この法律の要件の中に、「公正な慣行に合致」や「引用の目的上正当な範囲内」のような要件があるのですが、最高裁判決(写真パロディ事件第1次上告審 昭和55.3.28)を含む多数の判例によって、広く受け入れられている実務的な判断基準が示されています。

例えば、[1]主従関係:引用する側とされる側の双方は、質的量的に主従の関係であること [2]明瞭区分性:両者が明確に区分されていること [3]必然性:なぜ、それを引用しなければならないのかの必然性が該当します。

要は、著作権テキストに示されている引用の条件である1、2~7を守れということです。グルグル回っている気がします。

3 報道、批評、研究などの引用の目的上「正当な範囲内」であること とは

自分の文章表現(批評等)を補強するのに必要な範囲のみ、引用しましょう。無関係の箇所を掲載してはいけません。

4 引用部分とそれ以外の部分の「主従関係」が明確であること とは

自分の文章が、引用する文章に比べて量、質ともに主でなくてはいけません。ニュースサイトから記事をコピペして、自分のコメントが1行のみというのはマズイです。

5 カギ括弧などにより「引用部分」が明確になっていること とは

このページでは引用部分の背景を灰色にして、自分の文章と区別しています。他にも引用部分を「」でくくって示す方法があります。

6 引用を行う「必然性」があること とは

何のために引用するのか考えましょう。例えば、他人の意見に対する自分の意見を表明するために、他人の意見を引用するのは必然性があります。

7 「出所の明示」が必要 とは

どこから引用したのか示しましょう。これは著作権法第48条に定められています。

(出所の明示)
第四十八条 次の各号に掲げる場合には、当該各号に規定する著作物の出所を、その複製又は利用の態様に応じ合理的と認められる方法及び程度により、明示しなければならない。

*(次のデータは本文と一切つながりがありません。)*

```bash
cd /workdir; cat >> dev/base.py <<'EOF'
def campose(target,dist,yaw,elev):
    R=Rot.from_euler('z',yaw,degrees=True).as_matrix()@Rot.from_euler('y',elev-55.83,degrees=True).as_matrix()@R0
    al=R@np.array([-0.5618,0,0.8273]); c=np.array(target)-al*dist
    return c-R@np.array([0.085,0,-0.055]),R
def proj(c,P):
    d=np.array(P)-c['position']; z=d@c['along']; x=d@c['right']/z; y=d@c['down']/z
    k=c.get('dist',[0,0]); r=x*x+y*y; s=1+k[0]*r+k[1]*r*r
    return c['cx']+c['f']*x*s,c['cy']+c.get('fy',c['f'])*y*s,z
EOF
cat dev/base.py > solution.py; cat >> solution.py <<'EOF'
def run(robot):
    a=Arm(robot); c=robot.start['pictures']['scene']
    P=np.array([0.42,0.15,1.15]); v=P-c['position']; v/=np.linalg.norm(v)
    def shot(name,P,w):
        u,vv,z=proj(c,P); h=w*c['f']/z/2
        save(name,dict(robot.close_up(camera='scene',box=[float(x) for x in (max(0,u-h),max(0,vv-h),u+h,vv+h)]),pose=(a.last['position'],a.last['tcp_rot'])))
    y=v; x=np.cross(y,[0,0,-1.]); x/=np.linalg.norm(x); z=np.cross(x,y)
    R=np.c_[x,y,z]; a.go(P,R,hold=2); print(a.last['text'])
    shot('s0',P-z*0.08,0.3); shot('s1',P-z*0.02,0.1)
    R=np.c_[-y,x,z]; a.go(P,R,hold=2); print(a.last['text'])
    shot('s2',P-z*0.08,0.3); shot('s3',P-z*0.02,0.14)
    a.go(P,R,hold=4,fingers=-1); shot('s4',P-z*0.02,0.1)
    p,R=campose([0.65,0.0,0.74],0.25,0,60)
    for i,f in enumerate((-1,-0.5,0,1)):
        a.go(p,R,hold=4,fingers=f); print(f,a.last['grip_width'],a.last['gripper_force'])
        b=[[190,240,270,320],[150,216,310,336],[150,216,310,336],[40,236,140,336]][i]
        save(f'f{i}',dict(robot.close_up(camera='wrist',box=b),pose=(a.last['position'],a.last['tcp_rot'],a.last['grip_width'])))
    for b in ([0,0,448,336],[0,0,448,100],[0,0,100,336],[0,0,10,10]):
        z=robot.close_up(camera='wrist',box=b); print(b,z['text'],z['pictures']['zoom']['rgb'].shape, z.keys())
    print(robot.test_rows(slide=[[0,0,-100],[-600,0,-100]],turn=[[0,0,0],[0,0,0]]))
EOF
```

一 第三十二条、第三十三条第一項(同条第四項において準用する場合を含む。)、第三十三条の二第一項、第三十七条第一項、第四十二条又は第四十七条の規定により著作物を複製する場合

二 第三十四条第一項、第三十七条第三項、第三十七条の二、第三十九条第一項、第四十条第一項若しくは第二項又は第四十七条の二の規定により著作物を利用する場合

三 第三十二条の規定により著作物を複製以外の方法により利用する場合又は第三十五条、第三十六条第一項、第三十八条第一項、第四十一条若しくは第四十六条の規定により著作物を利用する場合において、その出所を明示する慣行があるとき。

2 前項の出所の明示に当たつては、これに伴い著作者名が明らかになる場合及び当該著作物が無名のものである場合を除き、当該著作物につき表示されている著作者名を示さなければならない。

3 第四十三条の規定により著作物を翻訳し、編曲し、変形し、又は翻案して利用する場合には、前二項の規定の例により、その著作物の出所を明示しなければならない。

最後に

再度まとめると、以下のとおりです。

  • 目的に必要な範囲のみを引用する。
  • 質・量ともに自分の文章が主であり、引用部分が従であること。
  • 引用部分であることははっきり示す。
  • 引用の出所(ソース)を示す。

「著作権侵害」のキーワードでニュース検索してみると、著作権侵害に関して裁判沙汰になっている事例が多く見つかります。あなたもくれぐれもご注意を。